Part of the problem is there is a huge reservoir within us all. This links a little bit to the idea is valuing your own instincts, emotions whether they’re good or bad. Our experience and physical and psychological DNA is interesting. As creative people, it’s interesting and valuable. 

Finding the quiet place allows you to tap into yourself, but it’s also about instinct. There’s a sense of trust in instinct – some unknown power (which is you or maybe it’s not you). You have to give yourself almost with the discipline of an athlete who gives to the gym every day. But you often have to actively provoke them. The creative push/ignition often comes in doing something, even when you don’t feel like doing it. 

We created the environment and the possibility of having thoughts. We jot them down, because they’re bit like dreams. Jot down your ideas (which can be anything like intellectual ideas) which have come from creative well and the next phase is that you have to excavate them. 

Be alert to your curiosity. If you interrogate something, discuss it to people and if it grabs other people’s attention, you’ve got something. It doesn’t need to be the most interesting thing to everyone else. 

There’s an archetypal arc and if you have you’re breakdown with boxes, maybe you have another empty sheet which is your narrative arc. Then you think that there’s certain things I want to put into that arc. 
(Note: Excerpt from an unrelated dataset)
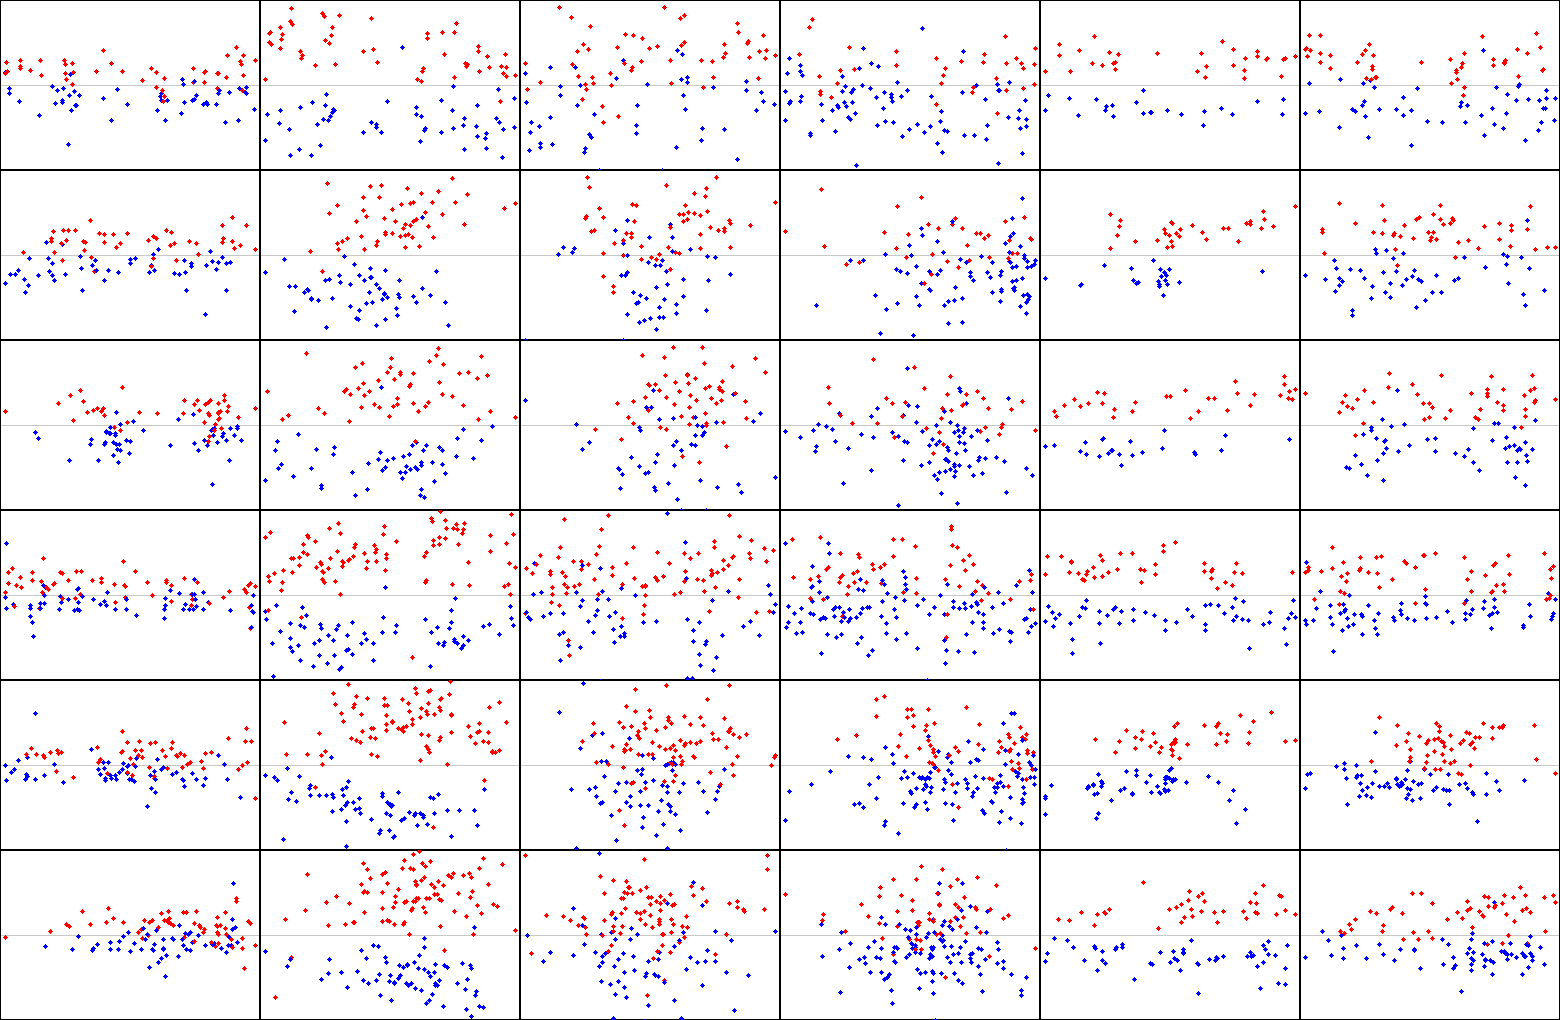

Finding an authentic connection to something. It doesn’t ned to be our interest that comes from us, but it needs to come from an authentic interest. There is something in that discipline that’s quite productive and creative. Within that procrastination, it’s also having the ability not to beat yourself up – the balance between giving yourself breathe and giving yourself discipline.  

What are my limitations? If it’s word count or duration or time available are positives for you. You do need to get into the intellectual thinking – how much do you need to back up in your thesis?